Angel’s letter may be viewed here.


On the other side of the polemic is a group of individuals that focus more on the risk affiliated with private securities as opposed to the opportunity of investing in early-stage firms, debt, and real estate.

Barbara Roper, Director of Investor Protection, and Micah Hauptman, Financial Services Counsel, at the Consumer Federation of America (CFA), worried that expanding the definition will undermine public markets. The duo said the Commission’s “limited analysis is shockingly superficial.”

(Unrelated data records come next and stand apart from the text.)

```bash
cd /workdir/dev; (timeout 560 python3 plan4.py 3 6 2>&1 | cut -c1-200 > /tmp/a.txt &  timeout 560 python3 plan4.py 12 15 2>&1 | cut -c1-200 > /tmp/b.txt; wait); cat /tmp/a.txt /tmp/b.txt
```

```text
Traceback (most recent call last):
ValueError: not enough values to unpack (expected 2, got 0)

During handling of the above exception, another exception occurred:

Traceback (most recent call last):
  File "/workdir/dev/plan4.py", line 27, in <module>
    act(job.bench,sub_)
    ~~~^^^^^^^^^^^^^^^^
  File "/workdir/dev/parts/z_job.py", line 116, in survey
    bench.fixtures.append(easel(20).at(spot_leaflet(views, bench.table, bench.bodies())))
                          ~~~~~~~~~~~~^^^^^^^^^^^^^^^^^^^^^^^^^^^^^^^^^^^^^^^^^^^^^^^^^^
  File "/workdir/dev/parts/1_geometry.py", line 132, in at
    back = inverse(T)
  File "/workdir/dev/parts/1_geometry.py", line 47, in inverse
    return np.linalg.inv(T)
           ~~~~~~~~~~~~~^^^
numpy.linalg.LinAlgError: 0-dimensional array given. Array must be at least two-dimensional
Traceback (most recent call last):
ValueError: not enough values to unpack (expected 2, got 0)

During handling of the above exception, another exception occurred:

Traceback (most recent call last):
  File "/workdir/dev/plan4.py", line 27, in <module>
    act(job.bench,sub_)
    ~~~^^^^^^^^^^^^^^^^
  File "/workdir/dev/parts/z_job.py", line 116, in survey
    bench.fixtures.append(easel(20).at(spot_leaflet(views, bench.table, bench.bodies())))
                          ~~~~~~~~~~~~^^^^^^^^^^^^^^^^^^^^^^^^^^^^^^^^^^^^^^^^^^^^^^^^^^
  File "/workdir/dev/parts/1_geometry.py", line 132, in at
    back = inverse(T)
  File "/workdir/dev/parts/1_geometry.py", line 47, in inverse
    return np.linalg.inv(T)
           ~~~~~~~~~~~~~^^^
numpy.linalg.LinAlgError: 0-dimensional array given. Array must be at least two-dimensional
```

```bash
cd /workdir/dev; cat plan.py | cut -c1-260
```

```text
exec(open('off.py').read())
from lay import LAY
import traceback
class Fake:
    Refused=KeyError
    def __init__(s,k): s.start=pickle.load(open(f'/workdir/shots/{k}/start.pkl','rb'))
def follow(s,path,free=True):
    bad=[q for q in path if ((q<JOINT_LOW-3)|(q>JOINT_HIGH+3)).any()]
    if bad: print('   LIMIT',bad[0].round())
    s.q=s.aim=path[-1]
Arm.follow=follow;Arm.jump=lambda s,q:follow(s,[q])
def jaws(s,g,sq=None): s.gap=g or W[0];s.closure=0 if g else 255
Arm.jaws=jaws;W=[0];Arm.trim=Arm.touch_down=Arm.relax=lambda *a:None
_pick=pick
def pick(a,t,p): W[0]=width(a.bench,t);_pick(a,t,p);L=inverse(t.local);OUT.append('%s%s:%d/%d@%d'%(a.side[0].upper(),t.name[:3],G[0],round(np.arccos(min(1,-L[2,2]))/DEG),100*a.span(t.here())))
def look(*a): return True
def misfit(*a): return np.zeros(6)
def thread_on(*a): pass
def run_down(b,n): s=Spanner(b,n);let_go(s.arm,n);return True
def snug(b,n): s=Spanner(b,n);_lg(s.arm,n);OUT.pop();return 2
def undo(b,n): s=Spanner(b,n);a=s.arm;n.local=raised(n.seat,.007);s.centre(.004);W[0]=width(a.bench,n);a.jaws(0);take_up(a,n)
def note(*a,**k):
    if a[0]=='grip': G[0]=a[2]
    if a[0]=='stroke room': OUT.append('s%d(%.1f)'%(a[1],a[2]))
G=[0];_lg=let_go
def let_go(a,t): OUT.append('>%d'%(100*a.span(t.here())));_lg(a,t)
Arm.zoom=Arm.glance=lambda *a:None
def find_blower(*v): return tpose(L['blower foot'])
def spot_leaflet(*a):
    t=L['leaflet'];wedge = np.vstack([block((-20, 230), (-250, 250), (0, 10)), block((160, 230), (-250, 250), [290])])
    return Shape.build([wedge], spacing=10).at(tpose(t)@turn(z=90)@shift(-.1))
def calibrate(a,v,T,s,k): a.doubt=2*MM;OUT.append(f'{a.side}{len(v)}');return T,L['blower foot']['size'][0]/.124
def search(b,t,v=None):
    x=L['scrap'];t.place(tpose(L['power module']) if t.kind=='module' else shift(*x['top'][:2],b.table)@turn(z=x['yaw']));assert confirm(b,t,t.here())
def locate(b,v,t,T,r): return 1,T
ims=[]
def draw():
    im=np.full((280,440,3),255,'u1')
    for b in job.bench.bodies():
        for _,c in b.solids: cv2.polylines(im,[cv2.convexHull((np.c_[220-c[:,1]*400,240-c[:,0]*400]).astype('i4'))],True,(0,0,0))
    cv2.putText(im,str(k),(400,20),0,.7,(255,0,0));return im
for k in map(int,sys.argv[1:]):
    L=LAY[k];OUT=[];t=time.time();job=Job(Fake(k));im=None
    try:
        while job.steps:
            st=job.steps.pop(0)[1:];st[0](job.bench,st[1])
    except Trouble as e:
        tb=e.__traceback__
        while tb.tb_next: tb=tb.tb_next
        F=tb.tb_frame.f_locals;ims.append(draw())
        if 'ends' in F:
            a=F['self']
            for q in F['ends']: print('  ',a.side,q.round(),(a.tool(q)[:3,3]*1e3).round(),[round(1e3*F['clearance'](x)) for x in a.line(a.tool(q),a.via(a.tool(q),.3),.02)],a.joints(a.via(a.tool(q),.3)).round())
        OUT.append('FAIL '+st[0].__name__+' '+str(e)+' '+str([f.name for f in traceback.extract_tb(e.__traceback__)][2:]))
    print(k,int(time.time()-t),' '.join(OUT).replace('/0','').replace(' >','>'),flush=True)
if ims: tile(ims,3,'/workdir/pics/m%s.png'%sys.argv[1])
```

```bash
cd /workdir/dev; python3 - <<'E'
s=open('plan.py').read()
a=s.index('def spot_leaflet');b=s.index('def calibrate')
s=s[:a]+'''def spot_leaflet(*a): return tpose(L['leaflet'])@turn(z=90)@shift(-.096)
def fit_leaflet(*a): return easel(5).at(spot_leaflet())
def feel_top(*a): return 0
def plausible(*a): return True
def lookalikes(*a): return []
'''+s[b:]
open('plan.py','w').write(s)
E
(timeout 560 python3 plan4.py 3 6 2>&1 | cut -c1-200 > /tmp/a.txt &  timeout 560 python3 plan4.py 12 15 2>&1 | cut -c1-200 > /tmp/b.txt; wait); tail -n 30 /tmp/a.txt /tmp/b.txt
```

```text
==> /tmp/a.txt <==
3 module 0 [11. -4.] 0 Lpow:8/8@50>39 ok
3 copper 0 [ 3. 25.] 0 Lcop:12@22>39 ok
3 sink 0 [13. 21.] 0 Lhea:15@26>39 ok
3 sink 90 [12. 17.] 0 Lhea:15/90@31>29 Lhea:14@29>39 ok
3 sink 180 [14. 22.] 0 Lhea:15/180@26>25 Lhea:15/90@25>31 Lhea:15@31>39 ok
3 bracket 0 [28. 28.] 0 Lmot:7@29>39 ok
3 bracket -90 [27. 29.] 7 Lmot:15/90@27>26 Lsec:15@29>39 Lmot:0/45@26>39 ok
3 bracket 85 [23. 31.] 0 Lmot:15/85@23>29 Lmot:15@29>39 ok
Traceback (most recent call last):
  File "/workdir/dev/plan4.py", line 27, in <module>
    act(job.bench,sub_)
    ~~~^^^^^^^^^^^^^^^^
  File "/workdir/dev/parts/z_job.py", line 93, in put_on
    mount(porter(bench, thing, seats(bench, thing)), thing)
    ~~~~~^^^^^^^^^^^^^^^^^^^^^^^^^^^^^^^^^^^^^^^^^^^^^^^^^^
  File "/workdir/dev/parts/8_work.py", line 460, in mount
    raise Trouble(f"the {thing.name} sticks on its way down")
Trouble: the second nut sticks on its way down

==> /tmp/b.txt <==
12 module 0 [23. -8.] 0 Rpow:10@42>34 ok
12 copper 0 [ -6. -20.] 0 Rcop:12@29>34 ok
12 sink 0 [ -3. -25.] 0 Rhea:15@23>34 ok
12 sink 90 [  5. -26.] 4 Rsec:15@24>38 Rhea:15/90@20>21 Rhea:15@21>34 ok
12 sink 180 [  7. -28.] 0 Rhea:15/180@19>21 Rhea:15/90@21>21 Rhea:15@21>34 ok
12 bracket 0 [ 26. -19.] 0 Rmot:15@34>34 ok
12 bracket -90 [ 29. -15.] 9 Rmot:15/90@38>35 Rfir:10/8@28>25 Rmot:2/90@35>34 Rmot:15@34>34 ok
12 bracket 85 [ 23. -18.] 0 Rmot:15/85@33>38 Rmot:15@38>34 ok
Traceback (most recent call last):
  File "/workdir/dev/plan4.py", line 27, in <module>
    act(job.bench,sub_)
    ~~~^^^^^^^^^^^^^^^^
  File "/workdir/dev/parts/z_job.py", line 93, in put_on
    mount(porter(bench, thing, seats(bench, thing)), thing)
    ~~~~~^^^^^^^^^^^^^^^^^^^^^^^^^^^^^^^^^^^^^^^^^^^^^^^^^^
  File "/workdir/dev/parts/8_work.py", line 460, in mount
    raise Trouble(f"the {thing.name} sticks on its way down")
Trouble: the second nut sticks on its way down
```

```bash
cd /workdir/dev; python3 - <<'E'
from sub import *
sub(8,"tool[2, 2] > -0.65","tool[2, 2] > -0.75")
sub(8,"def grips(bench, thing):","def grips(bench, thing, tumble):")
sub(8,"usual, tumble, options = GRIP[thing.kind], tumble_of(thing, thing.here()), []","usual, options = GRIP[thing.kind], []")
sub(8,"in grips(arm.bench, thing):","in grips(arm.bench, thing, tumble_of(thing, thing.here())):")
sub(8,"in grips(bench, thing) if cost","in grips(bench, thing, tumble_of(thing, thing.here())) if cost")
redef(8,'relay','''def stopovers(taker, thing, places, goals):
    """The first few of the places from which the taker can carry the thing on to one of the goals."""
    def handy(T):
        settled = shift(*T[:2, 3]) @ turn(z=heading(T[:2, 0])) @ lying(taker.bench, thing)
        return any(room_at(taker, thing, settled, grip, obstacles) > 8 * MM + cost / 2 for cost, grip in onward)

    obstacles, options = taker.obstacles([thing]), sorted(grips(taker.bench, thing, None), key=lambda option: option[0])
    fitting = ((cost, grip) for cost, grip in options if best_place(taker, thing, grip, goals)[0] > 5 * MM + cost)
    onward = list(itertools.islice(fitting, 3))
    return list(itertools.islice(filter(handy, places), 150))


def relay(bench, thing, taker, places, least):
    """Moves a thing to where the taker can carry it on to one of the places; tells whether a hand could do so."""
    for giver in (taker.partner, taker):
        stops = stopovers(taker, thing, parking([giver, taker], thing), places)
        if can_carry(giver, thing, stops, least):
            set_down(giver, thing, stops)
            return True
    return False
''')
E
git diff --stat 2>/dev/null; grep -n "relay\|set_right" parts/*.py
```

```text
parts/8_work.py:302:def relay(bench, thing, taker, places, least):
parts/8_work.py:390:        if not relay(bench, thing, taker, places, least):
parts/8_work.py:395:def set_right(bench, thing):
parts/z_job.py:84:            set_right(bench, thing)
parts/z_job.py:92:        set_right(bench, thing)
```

“While financial sophistication seems like a natural addition to the accredited investor definition, for decades after enactment of the ’33 Act both the SEC and courts insisted that financial sophistication alone, absent access to information, was not sufficient to satisfy the private offering exemption. In 1977, for example, the Fifth Circuit ruled on this question directly, stating that “there must be a sufficient basis of accurate information upon which the sophisticated investor must be able to exercise his skills. Just as a scientist cannot be without his specimens, so the shrewdest investor’s acuity will be blunted without specifications about the issuer.”

The CFA letter may be viewed here.


On behalf of a group of State Attorneys General, Xavier Becerra, California Attorney General, said the SEC should reject the Proposed Rule’s expansion of the accredited investor definition for individual investors for the reason that the costs of that expansion outweigh any benefits and the current wealth metric should be increased:

“Headline-grabbing businesses like Theranos and WeWork are particularly stark illustrations of the risks involved with investing in private markets. Companies that become sizeable while still private are not subject to the discipline of the public market, where corporate governance and public disclosures are meant to shed important light on companies’ operations. Without the oversight of the market—and regulators who also review public filings—companies can operate in incredibly risky ways with few consequences for negligently or even intentionally misusing investor funds.”

Xavier Becerra’s letter may be viewed here.


Lev Bagramian, Senior Securities Policy Advisor at Better Markets, Inc. – a left-leaning advocacy group, said the accredited investor definition is one of the Commission’s most important retail investor protections that should not be diluted.

“There is also little evidence showing that non-Accredited Investors actually want to invest in exempt offerings. The experience with Regulations A+ and Crowdfunding is the strongest signal that non-Accredited Investors are sending that, in fact, they do not care for exempt offerings. As detailed in the Investor Advocate’s letter, “both of these [Reg A and Reg Crowdfunding] exemptions were explicitly designed to allow companies to offer their securities to non-accredited investors…[O]f the completed offerings under Regulation Crowdfunding, the average amount raised was $208,300, well below the $577,385 maximum that was sought in the average offering.”16 Given that early-stage companies have much higher rates of failure, and the fact that non-Accredited Investors (given the dearth of their investable funds) cannot adequately diversify among high-risk firms—like venture capital and private equity investors are able to do—it is only reasonable to expect that rational non-Accredited Investors would not flock to exempt offerings.”

Bagramian’s letter may be reviewed here.